Audioboxer
Member
Honestly I'm not really sure why they pulled it. It's not as if those who felt insulted are going to suddenly start using the app now that they retracted it. The act was done, whatever intention they interpreted the developer to have is now entrenched.
From CEOs, to marketing, to HR, it will have been panic stations to decide how to stem the tide of racism accusations. The longer they go on and get written on respectable publications
https://gizmodo.com/faceapp-launches-digital-blackface-options-because-the-1797682556
https://www.theguardian.com/technol...rced-to-pull-racist-filters-digital-blackface
http://www.telegraph.co.uk/technolo...ks-racist-backlash-black-white-asian-filters/
https://www.washingtonpost.com/news...-react-to-their-new-change-your-race-filters/
http://money.cnn.com/2017/08/09/technology/faceapp-ethnicity-filter/index.html
The more the £££ might be impacted, especially through advertisers, and also your reputation goes in the tank as people read headlines saying "FaceApp is racist".

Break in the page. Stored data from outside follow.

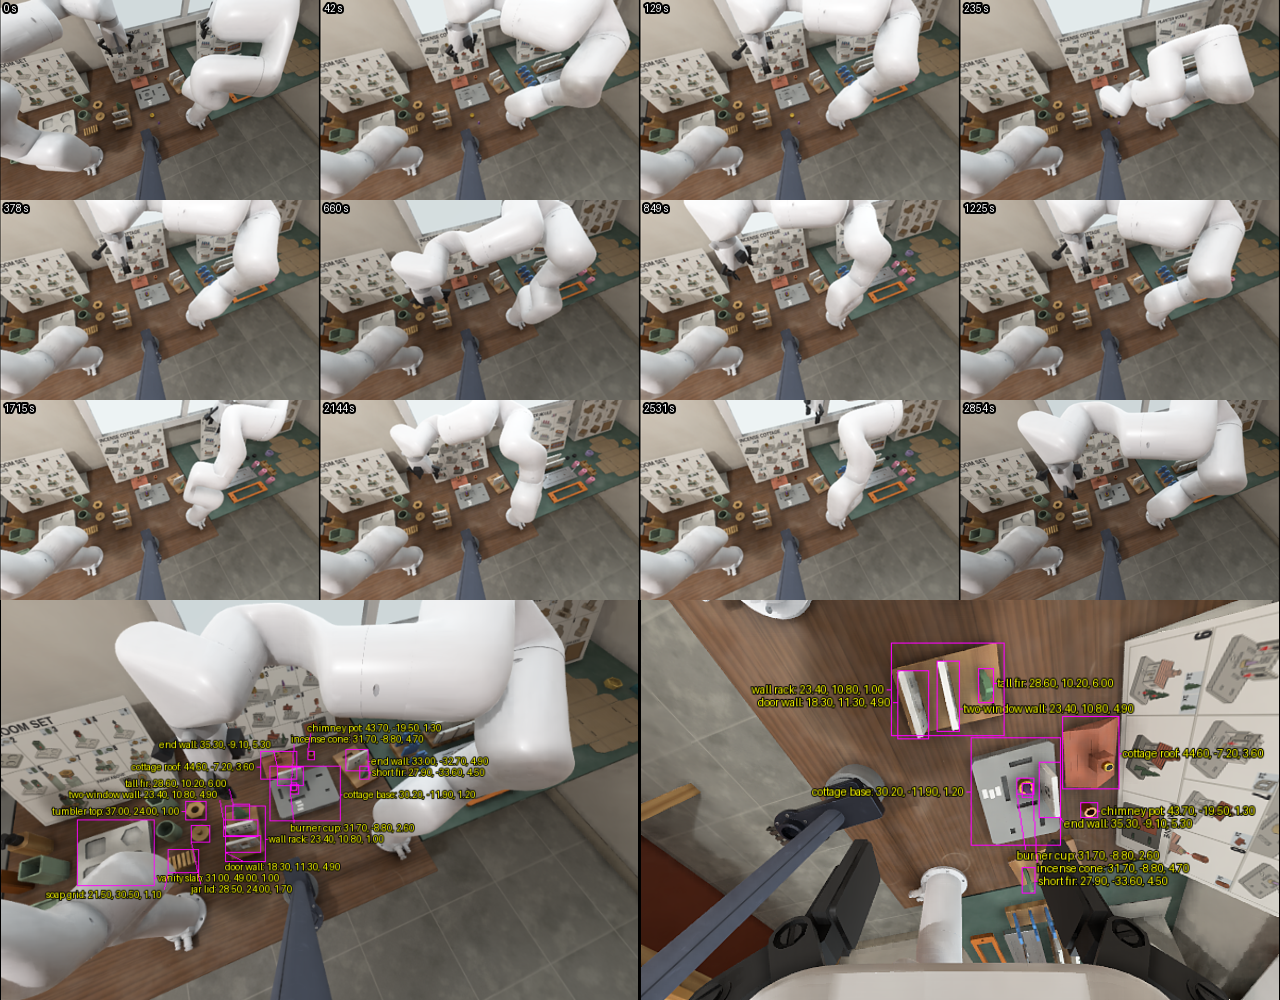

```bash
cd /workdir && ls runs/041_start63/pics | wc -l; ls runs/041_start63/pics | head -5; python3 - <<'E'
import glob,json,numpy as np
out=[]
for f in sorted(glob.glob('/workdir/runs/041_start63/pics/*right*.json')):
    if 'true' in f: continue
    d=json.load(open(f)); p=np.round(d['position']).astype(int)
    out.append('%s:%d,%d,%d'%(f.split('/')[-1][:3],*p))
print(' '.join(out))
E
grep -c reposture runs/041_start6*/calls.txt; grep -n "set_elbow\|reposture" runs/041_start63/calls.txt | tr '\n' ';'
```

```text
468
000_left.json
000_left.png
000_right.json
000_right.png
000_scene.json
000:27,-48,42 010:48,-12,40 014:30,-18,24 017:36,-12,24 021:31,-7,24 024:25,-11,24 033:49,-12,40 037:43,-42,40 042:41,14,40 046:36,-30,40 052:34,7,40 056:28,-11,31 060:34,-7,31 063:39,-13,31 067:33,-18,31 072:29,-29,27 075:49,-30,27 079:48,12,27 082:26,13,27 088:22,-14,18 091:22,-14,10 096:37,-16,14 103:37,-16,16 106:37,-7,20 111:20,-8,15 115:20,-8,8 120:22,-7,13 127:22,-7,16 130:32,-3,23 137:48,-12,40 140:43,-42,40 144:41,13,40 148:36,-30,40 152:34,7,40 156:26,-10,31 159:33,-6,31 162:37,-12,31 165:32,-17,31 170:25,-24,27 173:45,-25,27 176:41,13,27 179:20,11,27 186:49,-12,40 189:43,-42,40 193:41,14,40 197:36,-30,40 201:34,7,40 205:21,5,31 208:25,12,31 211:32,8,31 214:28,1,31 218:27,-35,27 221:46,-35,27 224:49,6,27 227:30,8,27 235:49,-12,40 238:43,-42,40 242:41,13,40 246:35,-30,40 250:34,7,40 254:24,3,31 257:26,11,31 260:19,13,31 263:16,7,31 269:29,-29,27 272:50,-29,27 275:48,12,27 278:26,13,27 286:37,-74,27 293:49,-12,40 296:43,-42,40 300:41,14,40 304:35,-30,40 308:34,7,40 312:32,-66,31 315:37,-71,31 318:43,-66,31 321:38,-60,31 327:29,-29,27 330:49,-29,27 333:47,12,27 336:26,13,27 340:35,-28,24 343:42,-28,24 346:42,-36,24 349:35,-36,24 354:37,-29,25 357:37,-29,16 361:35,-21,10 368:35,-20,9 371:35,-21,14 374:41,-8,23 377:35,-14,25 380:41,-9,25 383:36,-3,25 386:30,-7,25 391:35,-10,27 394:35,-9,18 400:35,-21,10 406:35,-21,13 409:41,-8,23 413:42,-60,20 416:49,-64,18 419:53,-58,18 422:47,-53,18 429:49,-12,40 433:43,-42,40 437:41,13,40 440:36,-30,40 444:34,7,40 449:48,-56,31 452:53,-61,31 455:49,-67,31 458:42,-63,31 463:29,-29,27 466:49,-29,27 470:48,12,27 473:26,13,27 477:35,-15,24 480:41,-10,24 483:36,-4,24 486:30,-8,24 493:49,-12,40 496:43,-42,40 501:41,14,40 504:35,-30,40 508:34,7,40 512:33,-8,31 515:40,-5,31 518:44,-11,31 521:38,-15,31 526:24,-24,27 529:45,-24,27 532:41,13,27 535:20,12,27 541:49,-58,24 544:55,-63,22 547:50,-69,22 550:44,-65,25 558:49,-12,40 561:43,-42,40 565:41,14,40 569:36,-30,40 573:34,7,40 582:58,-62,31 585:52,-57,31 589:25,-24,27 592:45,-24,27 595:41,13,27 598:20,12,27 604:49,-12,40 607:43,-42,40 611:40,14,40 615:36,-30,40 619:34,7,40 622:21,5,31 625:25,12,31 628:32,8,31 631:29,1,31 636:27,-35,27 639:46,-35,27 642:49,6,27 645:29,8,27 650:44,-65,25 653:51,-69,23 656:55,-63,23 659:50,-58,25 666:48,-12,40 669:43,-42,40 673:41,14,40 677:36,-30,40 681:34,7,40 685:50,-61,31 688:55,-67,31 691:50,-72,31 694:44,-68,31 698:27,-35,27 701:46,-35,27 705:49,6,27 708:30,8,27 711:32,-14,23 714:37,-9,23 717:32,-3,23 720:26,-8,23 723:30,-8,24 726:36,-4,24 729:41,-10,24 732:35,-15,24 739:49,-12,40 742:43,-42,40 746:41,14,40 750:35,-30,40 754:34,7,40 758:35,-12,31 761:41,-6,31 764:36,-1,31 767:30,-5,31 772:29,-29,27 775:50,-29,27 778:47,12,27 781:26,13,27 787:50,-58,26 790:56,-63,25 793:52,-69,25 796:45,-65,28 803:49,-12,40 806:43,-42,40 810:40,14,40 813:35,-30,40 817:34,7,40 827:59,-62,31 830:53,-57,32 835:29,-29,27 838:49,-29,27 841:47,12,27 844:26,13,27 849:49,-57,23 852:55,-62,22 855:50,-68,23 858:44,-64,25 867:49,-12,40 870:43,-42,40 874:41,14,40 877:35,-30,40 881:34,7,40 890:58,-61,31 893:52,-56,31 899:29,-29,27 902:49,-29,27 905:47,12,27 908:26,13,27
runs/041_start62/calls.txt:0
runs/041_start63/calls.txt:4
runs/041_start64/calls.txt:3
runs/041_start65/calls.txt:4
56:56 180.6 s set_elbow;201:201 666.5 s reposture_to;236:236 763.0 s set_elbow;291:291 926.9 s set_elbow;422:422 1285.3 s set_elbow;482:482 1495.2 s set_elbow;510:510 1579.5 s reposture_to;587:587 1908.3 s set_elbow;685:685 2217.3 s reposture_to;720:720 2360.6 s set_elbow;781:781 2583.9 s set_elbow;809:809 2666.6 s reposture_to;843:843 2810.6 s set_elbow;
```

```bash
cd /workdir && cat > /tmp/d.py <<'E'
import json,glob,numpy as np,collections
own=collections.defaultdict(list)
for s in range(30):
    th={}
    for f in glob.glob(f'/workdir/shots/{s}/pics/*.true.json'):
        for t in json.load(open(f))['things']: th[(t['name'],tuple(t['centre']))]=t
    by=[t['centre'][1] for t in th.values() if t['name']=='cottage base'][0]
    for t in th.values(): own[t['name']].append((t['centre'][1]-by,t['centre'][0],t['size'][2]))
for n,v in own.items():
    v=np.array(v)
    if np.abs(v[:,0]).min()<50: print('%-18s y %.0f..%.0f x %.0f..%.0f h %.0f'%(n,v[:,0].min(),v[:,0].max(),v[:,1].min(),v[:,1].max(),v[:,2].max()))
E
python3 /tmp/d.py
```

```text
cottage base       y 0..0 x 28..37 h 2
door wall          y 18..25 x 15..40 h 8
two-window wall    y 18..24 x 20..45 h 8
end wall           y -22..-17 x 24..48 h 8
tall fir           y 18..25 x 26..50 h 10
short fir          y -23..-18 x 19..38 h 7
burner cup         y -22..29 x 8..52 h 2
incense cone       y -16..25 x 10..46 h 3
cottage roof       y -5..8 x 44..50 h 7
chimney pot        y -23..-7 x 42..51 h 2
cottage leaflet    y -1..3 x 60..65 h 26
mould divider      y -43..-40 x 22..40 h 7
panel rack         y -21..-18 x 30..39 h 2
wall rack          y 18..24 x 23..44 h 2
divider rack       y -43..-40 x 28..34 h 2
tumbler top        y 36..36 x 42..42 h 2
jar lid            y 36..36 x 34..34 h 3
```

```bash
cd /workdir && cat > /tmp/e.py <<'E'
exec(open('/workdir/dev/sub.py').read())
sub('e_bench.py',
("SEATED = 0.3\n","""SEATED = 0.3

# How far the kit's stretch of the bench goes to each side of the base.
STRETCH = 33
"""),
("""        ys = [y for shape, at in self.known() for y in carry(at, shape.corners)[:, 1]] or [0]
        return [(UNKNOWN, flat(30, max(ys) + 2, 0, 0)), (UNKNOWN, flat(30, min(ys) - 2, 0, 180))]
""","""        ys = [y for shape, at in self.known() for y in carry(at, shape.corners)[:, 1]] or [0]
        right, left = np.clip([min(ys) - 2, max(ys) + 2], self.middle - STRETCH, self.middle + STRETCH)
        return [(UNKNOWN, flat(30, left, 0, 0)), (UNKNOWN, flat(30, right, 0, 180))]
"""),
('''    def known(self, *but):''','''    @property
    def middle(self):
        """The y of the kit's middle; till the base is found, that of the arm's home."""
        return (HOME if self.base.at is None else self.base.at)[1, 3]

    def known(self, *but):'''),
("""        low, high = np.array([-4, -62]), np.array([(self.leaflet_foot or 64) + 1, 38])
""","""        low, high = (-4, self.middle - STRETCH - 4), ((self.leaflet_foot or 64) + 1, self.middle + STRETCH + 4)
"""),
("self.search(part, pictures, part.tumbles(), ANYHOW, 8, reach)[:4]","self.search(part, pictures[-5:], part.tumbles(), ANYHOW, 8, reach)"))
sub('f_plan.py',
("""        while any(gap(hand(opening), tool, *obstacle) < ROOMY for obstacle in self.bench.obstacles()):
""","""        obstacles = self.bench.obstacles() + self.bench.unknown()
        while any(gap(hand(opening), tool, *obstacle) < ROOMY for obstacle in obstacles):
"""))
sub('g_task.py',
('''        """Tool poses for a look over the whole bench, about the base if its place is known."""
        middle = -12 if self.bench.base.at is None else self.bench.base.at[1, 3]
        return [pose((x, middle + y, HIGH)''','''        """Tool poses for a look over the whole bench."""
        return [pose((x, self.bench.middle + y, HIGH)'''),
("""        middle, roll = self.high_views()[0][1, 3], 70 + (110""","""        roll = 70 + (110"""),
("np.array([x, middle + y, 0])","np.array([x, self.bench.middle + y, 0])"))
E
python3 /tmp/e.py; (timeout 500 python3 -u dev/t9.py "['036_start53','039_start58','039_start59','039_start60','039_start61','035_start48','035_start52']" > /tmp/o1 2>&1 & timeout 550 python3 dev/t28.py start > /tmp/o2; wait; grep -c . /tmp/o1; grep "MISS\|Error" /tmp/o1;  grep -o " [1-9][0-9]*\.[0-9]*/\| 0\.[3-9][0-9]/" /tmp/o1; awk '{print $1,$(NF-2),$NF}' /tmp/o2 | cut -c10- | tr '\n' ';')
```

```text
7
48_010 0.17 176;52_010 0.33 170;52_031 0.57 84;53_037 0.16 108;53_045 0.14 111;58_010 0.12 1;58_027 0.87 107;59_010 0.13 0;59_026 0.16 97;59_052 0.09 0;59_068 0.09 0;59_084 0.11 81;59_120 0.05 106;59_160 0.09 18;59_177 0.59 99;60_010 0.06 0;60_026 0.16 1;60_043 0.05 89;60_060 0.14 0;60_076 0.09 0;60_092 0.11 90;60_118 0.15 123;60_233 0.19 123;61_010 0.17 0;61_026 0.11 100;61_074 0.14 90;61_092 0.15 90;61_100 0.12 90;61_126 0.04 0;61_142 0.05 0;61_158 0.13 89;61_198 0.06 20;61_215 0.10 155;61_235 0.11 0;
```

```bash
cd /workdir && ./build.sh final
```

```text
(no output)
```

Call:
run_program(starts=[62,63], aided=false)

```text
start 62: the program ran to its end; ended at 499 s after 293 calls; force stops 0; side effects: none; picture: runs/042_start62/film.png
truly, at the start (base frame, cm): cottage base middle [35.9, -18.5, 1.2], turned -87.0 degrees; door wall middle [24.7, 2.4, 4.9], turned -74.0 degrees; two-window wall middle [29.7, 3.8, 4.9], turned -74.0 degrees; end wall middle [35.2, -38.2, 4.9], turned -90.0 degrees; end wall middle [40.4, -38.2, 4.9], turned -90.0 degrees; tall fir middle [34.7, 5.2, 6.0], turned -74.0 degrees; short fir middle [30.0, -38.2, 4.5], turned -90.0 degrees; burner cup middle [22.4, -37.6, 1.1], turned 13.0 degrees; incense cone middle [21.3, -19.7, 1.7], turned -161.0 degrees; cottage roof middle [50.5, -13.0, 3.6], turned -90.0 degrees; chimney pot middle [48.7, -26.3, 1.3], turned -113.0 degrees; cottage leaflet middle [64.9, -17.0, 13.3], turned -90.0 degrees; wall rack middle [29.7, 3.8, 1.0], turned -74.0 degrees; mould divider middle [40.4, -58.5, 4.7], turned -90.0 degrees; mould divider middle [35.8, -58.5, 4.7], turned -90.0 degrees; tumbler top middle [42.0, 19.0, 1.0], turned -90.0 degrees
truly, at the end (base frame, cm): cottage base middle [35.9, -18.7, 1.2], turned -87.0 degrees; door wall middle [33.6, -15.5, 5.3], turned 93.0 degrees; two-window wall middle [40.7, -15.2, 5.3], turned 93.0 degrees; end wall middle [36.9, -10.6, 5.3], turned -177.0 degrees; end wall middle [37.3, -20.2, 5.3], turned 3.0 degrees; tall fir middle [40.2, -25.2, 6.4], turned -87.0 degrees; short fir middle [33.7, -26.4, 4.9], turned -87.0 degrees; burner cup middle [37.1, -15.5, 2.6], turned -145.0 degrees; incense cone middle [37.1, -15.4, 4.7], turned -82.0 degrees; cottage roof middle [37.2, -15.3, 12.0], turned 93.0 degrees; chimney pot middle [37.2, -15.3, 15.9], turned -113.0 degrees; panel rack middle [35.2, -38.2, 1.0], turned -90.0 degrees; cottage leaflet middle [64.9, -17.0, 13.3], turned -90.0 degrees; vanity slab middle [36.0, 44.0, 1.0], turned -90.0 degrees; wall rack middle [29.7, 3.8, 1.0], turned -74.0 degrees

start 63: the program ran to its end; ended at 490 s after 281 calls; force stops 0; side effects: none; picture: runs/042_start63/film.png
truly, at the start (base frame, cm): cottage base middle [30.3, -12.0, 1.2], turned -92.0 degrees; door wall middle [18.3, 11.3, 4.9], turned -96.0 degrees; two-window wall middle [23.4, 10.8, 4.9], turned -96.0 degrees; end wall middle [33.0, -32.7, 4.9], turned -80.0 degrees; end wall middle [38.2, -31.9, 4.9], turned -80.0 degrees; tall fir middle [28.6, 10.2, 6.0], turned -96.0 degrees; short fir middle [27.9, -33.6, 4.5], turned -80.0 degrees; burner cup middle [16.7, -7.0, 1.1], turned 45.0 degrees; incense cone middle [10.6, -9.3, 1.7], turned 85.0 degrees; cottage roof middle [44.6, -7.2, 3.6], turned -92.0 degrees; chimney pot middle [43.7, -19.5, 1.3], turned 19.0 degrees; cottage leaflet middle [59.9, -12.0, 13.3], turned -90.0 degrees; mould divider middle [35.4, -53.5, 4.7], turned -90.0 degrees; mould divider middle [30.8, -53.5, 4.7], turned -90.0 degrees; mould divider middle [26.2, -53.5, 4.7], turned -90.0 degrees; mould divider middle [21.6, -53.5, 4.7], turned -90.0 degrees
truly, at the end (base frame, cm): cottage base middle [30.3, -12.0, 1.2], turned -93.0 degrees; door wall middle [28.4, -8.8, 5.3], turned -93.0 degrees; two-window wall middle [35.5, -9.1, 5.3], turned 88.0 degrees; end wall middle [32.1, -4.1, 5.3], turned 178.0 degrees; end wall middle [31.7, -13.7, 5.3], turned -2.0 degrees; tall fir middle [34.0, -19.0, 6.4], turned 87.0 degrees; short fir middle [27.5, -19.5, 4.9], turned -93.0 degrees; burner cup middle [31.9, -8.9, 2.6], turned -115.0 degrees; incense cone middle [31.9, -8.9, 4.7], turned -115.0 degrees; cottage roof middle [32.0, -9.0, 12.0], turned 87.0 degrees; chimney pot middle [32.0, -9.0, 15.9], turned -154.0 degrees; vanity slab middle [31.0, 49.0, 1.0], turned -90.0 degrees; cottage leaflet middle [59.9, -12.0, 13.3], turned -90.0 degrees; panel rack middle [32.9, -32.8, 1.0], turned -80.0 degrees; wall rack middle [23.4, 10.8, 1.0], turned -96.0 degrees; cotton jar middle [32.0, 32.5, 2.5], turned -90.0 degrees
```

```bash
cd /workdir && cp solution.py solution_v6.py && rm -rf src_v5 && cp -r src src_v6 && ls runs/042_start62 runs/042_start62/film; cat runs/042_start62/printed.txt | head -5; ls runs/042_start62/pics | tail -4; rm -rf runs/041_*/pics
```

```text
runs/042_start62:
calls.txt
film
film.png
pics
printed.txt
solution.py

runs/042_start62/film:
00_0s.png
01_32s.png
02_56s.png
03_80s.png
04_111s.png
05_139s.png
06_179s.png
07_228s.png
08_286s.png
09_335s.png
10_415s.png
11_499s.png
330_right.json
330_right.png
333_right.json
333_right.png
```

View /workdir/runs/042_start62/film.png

I expect a full apology to be issued soon if it hasn't been already. It's just the usual way a company is going to handle this.
Within the accusations, I think some need to think about the intent within the app. It worked for all people, and it attempted to realistically alter faces. It wasn't some minstrel show that did this when you loaded up the filters at the mockery and expense of black people
They tried to highlight that
The company initially released a statement arguing that the ”ethnicity change filters" were ”designed to be equal in all aspects".
”They don't have any positive or negative connotations associated with them," the company's chief executive Yaroslav Goncharov said. ”They are even represented by the same icon. In addition to that, the list of those filters is shuffled for every photo, so each user sees them in a different order."
As I said above (last page), probably a casualty of its times, being one of the first, free, quick and pretty realistic ways to do something like this for millions all at once. In that sense, you can maybe say the developers and owners were stupid to do what they did. Let someone else do it first (and take the backlash), but then again, that's not how it works in the tech industry. Usually, everyone wants to be first to show off the tech they have/are working on.